The following table summarizes expected contractual maturities of the investors’ interests in securitized financings, excluding debt premiums, discounts and issuance costs at June 30, 2024.
($ in millions)Less Than
One Year
One Year
Through
Three
Years
Four Years
Through
Five
Years
After Five
Years
Total
Scheduled maturities of long-term borrowings—owed to securitization investors:
SYNCT$800 $1,100 $— $— $1,900 
SFT475 975 — — 1,450 
SYNIT(1)
1,000 3,175 — — 4,175 
Total long-term borrowings—owed to securitization investors$2,275 $5,250 $— $— $7,525 
______________________
(1)Excludes any subordinated classes of SYNIT notes that we owned at June 30, 2024.
We retain exposure to the performance of trust assets through: (i) in the case of SYNCT, SFT and SYNIT, subordinated retained interests in the loan receivables transferred to the trust in excess of the principal amount of the notes for a given series that provide credit enhancement for a particular series, as well as a pari passu seller’s interest in each trust and (ii) in the case of SYNIT, any subordinated classes of notes that we own.
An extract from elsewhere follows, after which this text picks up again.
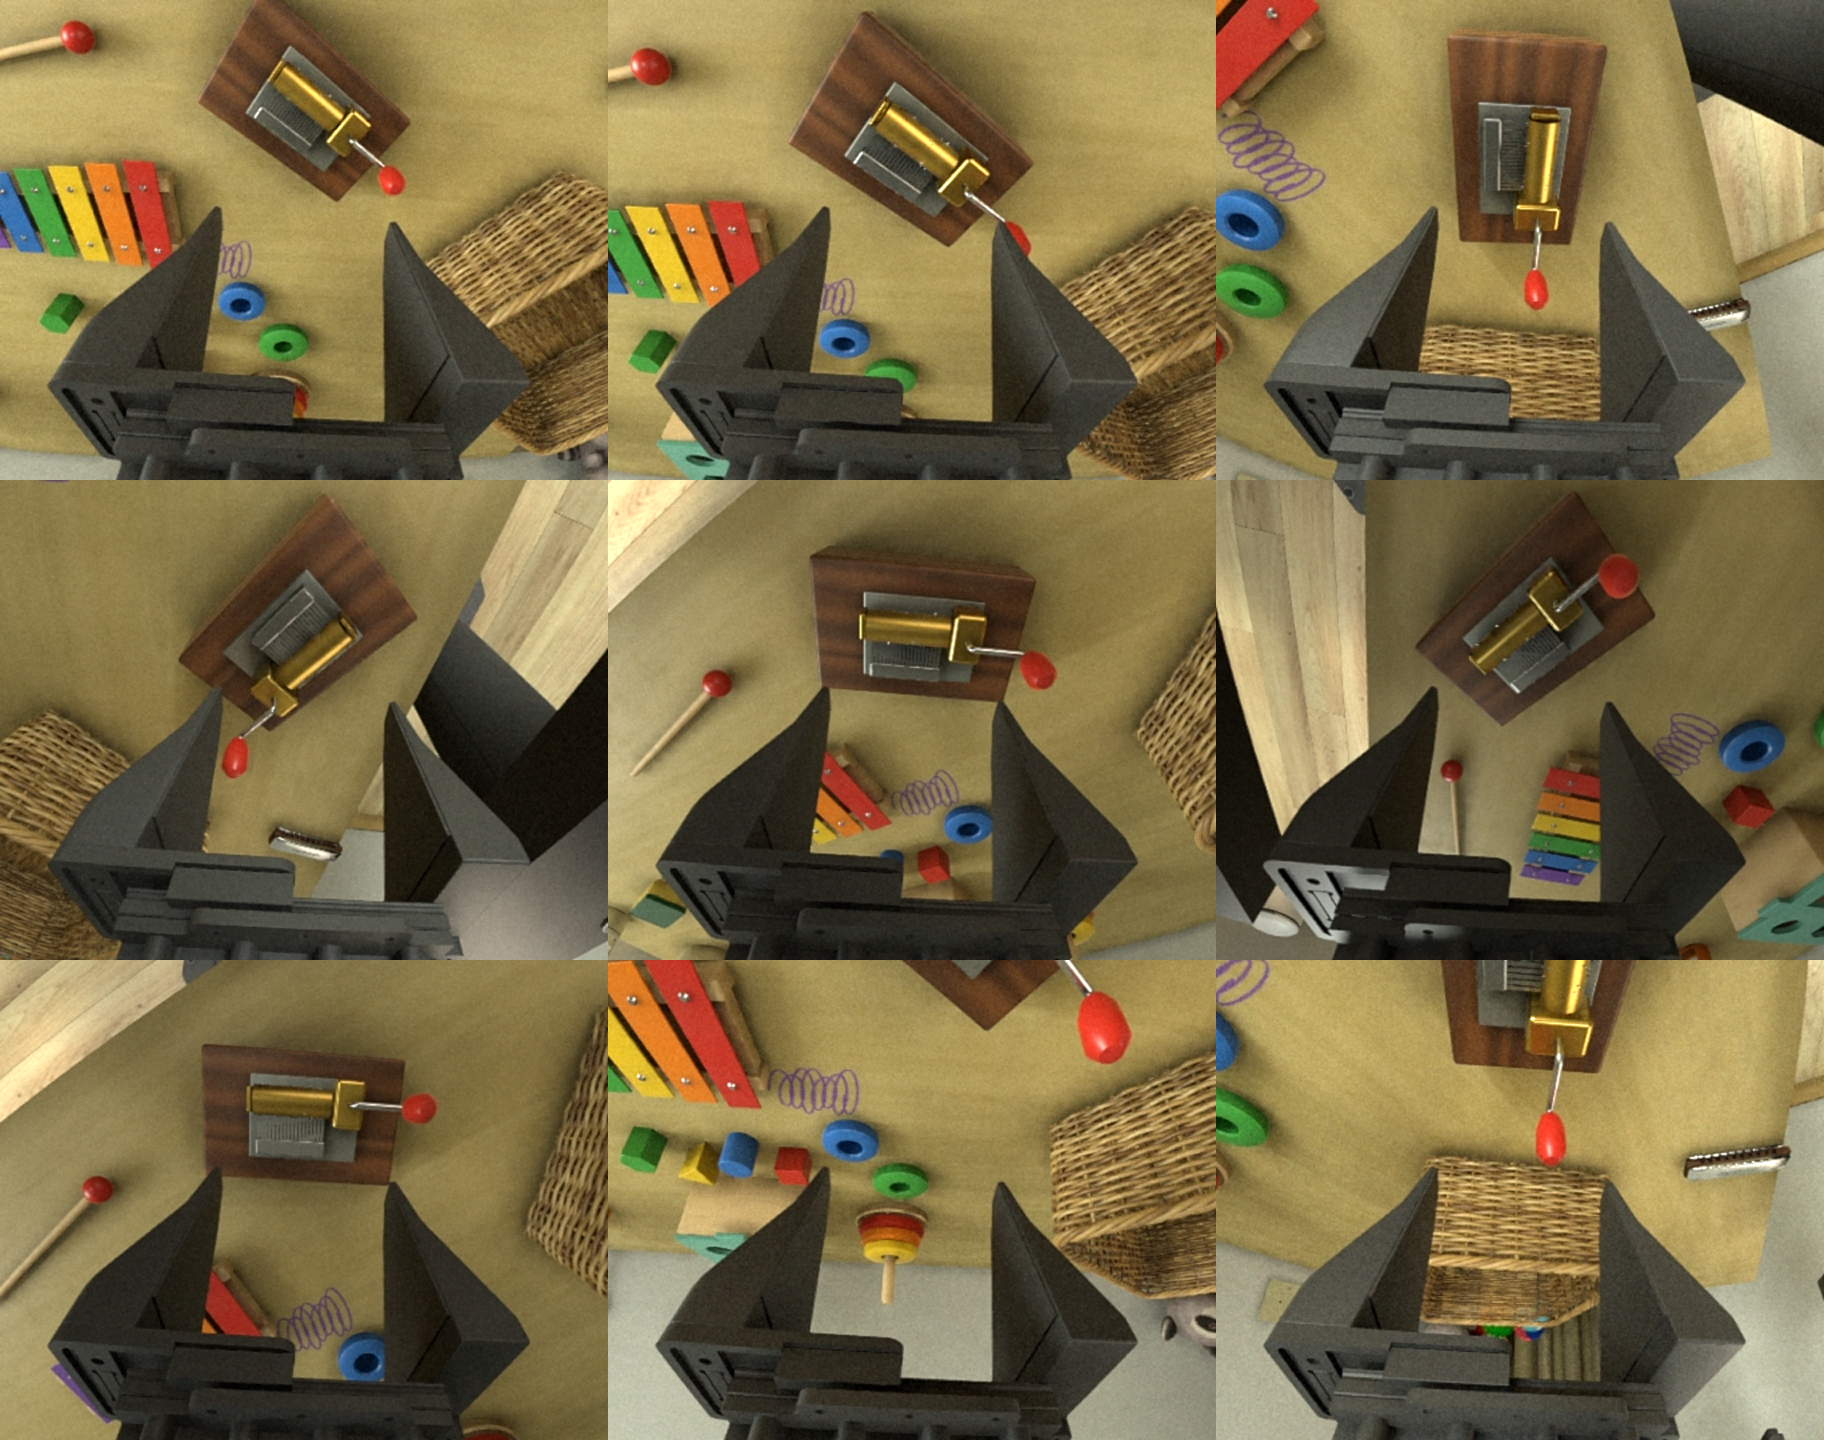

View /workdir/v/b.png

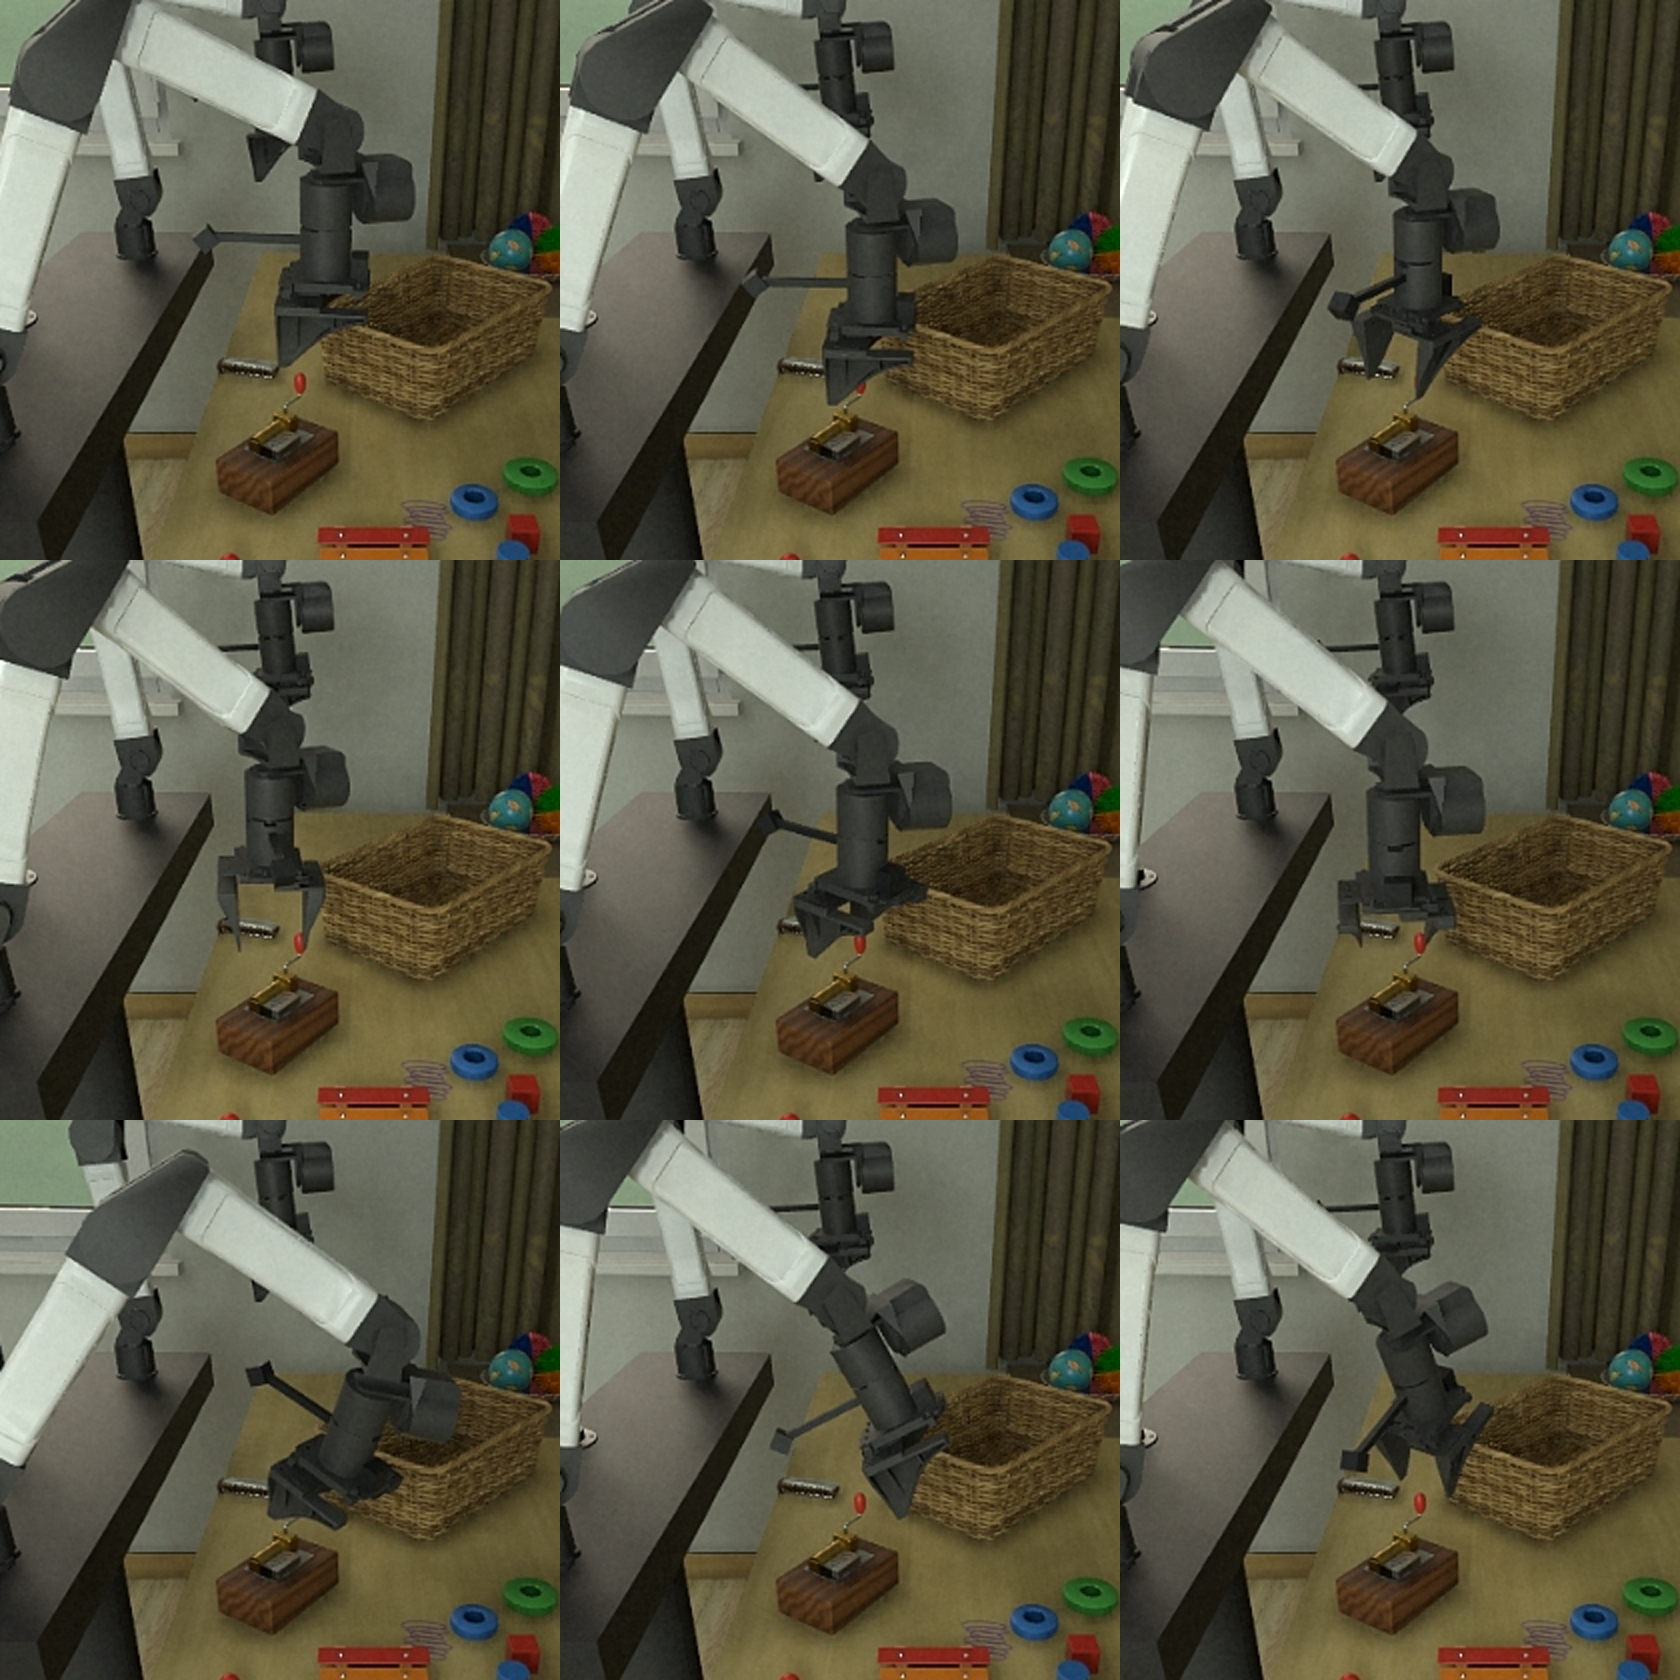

All of our securitized financings include early repayment triggers, referred to as early amortization events, including events related to material breaches of representations, warranties or covenants, inability or failure of the Bank to transfer loan receivables to the trusts as required under the securitization documents, failure to make required payments or deposits pursuant to the securitization documents, and certain insolvency-related events with respect to the related securitization depositor, Synchrony (solely with respect to SYNCT) or the Bank. In addition, an early amortization event will occur with respect to a series if the excess spread as it relates to a particular series or for the trust, as applicable, falls below zero. Following an early amortization event, principal collections on the loan receivables in the applicable trust are applied to repay principal of the trust's asset-backed securities rather than being available on a revolving basis to fund the origination activities of our business. The occurrence of an early amortization event also would limit or terminate our ability to issue future series out of the trust in which the early amortization event occurred. No early amortization event has occurred with respect to any of the securitized financings in SYNCT, SFT or SYNIT.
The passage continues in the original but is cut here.